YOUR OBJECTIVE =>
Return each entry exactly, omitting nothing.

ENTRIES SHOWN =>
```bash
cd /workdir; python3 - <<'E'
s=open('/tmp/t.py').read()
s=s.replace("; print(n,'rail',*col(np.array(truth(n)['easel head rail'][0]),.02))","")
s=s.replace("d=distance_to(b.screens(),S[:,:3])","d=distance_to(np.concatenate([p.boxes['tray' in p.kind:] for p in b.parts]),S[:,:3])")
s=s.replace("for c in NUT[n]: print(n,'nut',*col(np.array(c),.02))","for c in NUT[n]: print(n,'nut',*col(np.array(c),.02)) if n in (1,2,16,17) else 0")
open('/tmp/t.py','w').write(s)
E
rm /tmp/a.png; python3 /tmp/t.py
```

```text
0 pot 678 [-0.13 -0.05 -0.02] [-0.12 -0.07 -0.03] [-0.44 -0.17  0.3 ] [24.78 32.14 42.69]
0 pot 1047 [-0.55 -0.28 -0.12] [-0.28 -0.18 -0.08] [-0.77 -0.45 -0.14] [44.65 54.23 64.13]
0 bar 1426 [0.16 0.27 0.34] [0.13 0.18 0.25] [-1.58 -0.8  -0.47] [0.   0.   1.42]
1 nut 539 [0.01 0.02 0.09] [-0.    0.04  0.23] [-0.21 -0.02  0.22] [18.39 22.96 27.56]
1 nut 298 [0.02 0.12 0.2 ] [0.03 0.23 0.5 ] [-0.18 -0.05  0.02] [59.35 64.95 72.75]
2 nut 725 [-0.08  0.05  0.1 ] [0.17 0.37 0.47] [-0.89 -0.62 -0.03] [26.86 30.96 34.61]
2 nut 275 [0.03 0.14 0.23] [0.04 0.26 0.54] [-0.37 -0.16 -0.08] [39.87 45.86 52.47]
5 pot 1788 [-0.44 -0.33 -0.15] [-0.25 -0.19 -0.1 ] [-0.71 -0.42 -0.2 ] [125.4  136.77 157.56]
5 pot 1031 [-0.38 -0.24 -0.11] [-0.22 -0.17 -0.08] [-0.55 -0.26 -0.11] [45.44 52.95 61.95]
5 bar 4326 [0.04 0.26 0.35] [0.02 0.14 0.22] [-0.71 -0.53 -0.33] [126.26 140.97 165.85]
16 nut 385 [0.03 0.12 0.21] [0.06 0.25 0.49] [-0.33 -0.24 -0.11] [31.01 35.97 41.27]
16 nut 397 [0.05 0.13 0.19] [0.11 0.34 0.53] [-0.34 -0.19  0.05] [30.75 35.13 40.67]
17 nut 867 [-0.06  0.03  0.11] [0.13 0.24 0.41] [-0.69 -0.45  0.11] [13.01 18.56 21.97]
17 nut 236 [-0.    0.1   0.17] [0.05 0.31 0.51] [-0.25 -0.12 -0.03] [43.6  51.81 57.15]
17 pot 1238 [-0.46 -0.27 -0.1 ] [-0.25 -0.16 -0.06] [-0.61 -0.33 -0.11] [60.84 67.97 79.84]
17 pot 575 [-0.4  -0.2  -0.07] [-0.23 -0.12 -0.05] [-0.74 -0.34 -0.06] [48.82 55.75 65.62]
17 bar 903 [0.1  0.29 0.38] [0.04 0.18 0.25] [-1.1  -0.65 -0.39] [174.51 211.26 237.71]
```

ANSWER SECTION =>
```bash
cd /workdir; python3 - <<'E'
s=open('/tmp/t.py').read()
s=s.replace("; print(n,'rail',*col(np.array(truth(n)['easel head rail'][0]),.02))","")
s=s.replace("d=distance_to(b.screens(),S[:,:3])","d=distance_to(np.concatenate([p.boxes['tray' in p.kind:] for p in b.parts]),S[:,:3])")
s=s.replace("for c in NUT[n]: print(n,'nut',*col(np.array(c),.02))","for c in NUT[n]: print(n,'nut',*col(np.array(c),.02)) if n in (1,2,16,17) else 0")
open('/tmp/t.py','w').write(s)
E
rm /tmp/a.png; python3 /tmp/t.py
```

```text
0 pot 678 [-0.13 -0.05 -0.02] [-0.12 -0.07 -0.03] [-0.44 -0.17  0.3 ] [24.78 32.14 42.69]
0 pot 1047 [-0.55 -0.28 -0.12] [-0.28 -0.18 -0.08] [-0.77 -0.45 -0.14] [44.65 54.23 64.13]
0 bar 1426 [0.16 0.27 0.34] [0.13 0.18 0.25] [-1.58 -0.8  -0.47] [0.   0.   1.42]
1 nut 539 [0.01 0.02 0.09] [-0.    0.04  0.23] [-0.21 -0.02  0.22] [18.39 22.96 27.56]
1 nut 298 [0.02 0.12 0.2 ] [0.03 0.23 0.5 ] [-0.18 -0.05  0.02] [59.35 64.95 72.75]
2 nut 725 [-0.08  0.05  0.1 ] [0.17 0.37 0.47] [-0.89 -0.62 -0.03] [26.86 30.96 34.61]
2 nut 275 [0.03 0.14 0.23] [0.04 0.26 0.54] [-0.37 -0.16 -0.08] [39.87 45.86 52.47]
5 pot 1788 [-0.44 -0.33 -0.15] [-0.25 -0.19 -0.1 ] [-0.71 -0.42 -0.2 ] [125.4  136.77 157.56]
5 pot 1031 [-0.38 -0.24 -0.11] [-0.22 -0.17 -0.08] [-0.55 -0.26 -0.11] [45.44 52.95 61.95]
5 bar 4326 [0.04 0.26 0.35] [0.02 0.14 0.22] [-0.71 -0.53 -0.33] [126.26 140.97 165.85]
16 nut 385 [0.03 0.12 0.21] [0.06 0.25 0.49] [-0.33 -0.24 -0.11] [31.01 35.97 41.27]
16 nut 397 [0.05 0.13 0.19] [0.11 0.34 0.53] [-0.34 -0.19  0.05] [30.75 35.13 40.67]
17 nut 867 [-0.06  0.03  0.11] [0.13 0.24 0.41] [-0.69 -0.45  0.11] [13.01 18.56 21.97]
17 nut 236 [-0.    0.1   0.17] [0.05 0.31 0.51] [-0.25 -0.12 -0.03] [43.6  51.81 57.15]
17 pot 1238 [-0.46 -0.27 -0.1 ] [-0.25 -0.16 -0.06] [-0.61 -0.33 -0.11] [60.84 67.97 79.84]
17 pot 575 [-0.4  -0.2  -0.07] [-0.23 -0.12 -0.05] [-0.74 -0.34 -0.06] [48.82 55.75 65.62]
17 bar 903 [0.1  0.29 0.38] [0.04 0.18 0.25] [-1.1  -0.65 -0.39] [174.51 211.26 237.71]
```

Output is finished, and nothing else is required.